The asymmetric unit of (I) consists of aqua(phthalocyaninato)magnesium and two n-propylamine molecules (Fig. 1) linked via O—H···N hydrogen bonds. The MgPcH2O unit is not planar. The central Mg atom exhibits (4 + 1)-coordination by four equatorial isoindole N atoms of the phthalocyaninate(2-) ring and by an axial water molecule. This coordination of Mg is similar to that found in several chlorophyll derivatives (Kratky & Dunitz, 1975; Chow et al., 1975; Serlin et al., 1975). Owing to the interaction with the axially coordinated O atom of the water molecule, the central Mg atom is significantly displaced [0.509 (1) Å] from the weighted least-squares plane defined by the four isoindole N atoms. The displacement of the Mg atom from the N4 plane is comparable to that observed in other aqua–magnesium-phthalocyanine complexes solvated by pyridine (Fischer et al., 1971; Mizuguchi & Mochizuki, 2002) or diethylamine (Kinzhybalo & Janczak, 2007a), as well as in the triclinic and monoclinic modifications of MgPcH2O (Janczak & Idemori, 2003; Mizuguchi, 2002).

In all cases, the displacement of the Mg atom from the N4 plane ranges from 0.442 (2) to 0.496 (2) Å. The displacement of Mg from the N4 plane is significantly smaller (by about 0.15 Å) in the aqua–magnesium–porphyrinate complexes (Choon et al. 1986; McKee & Rodley, 1988; Yang & Jacobson, 1991; Timkovich or??? Timkovitch & Tulinsky, 1969; Velazquez et al., 1992; Barkigia et al. 1983) and in chlorophyll derivatives (Kratky & Dunitz, 1975; Chow et al., 1975; Serlin et al., 1975) owing to the greater flexibilty of the porphyrinate ring system and to the larger central hole in relation to the phthalocyaninate(2-) macroring. The geometry of the MgPcH2O molecule in (I) is comparable to that in the gas phase obtained from molecular orbital calculations (Janczak & Idemori, 2003). However, the ab-initio calculated axial Mg—O bond is significantly longer (2.142 Å) than that found in this crystal [1.9712 (15) Å]. The shortening of this bond is probably due to the interaction with the two n-propylamine molecules and to intermolecular interactions present in the crystal.

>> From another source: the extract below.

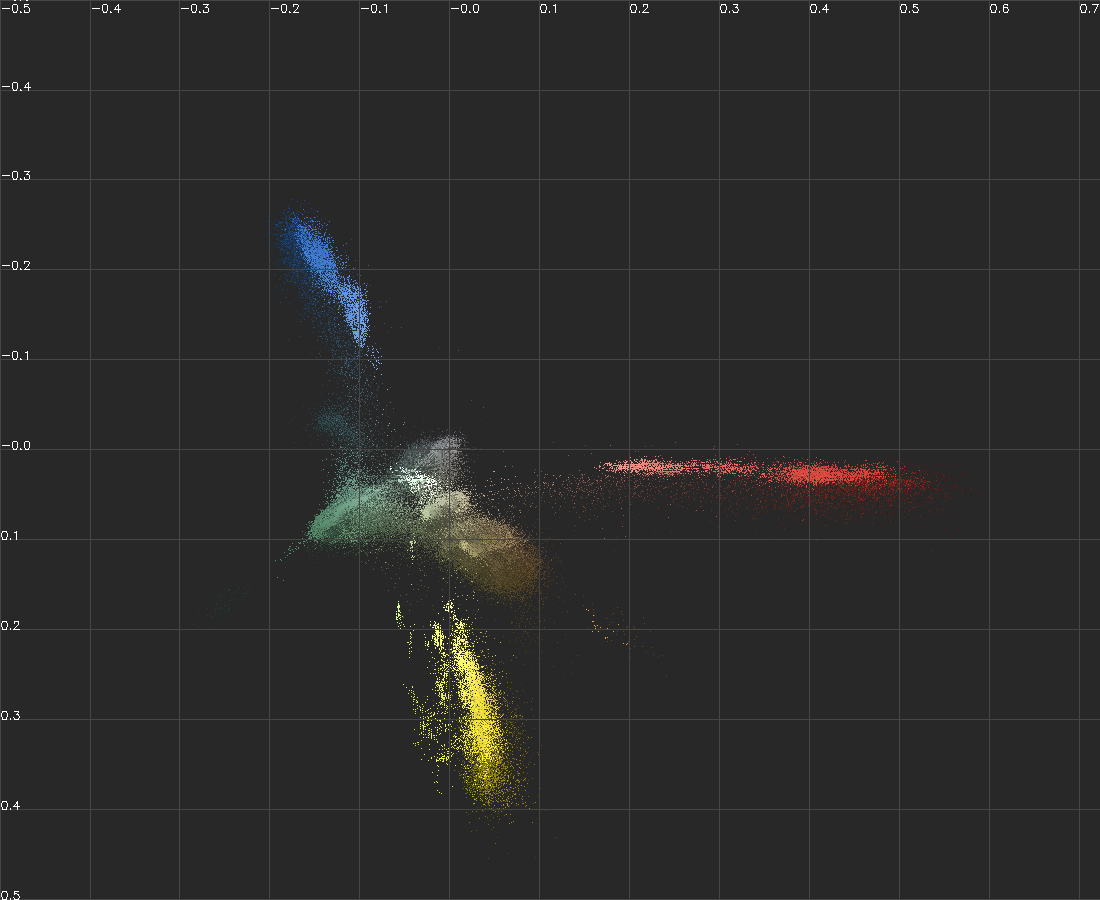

The electron-rich N atoms of the n-propylamine molecules each accept an O—H···N hydrogen bond from the water molecule (Fig. 1 and Table 2). Two MgPcH2O.2(n-propylamine) units related by inversion interact via two additional N—H···O hydrogen bonds, forming a dimeric structure. In the dimer, one of the two n-propylamine molecules acts as a bridge (as a donor and as an acceptor) between two MgPcH2O molecules, while the other n-propylamine molecule is involved as an acceptor in a single hydrogen bond (see Fig. 2). However, the orientation of the former n-propylamine molecule in relation to the Pc ring brings one of the H atoms of the amine group close to the C2–C7(1 - x, -y, -z) ring. This orientation results in an N—H···π interaction with the phenyl ring (Table 2), but this interaction is rather weak and therefore plays an insignificant role in the molecular arrangement.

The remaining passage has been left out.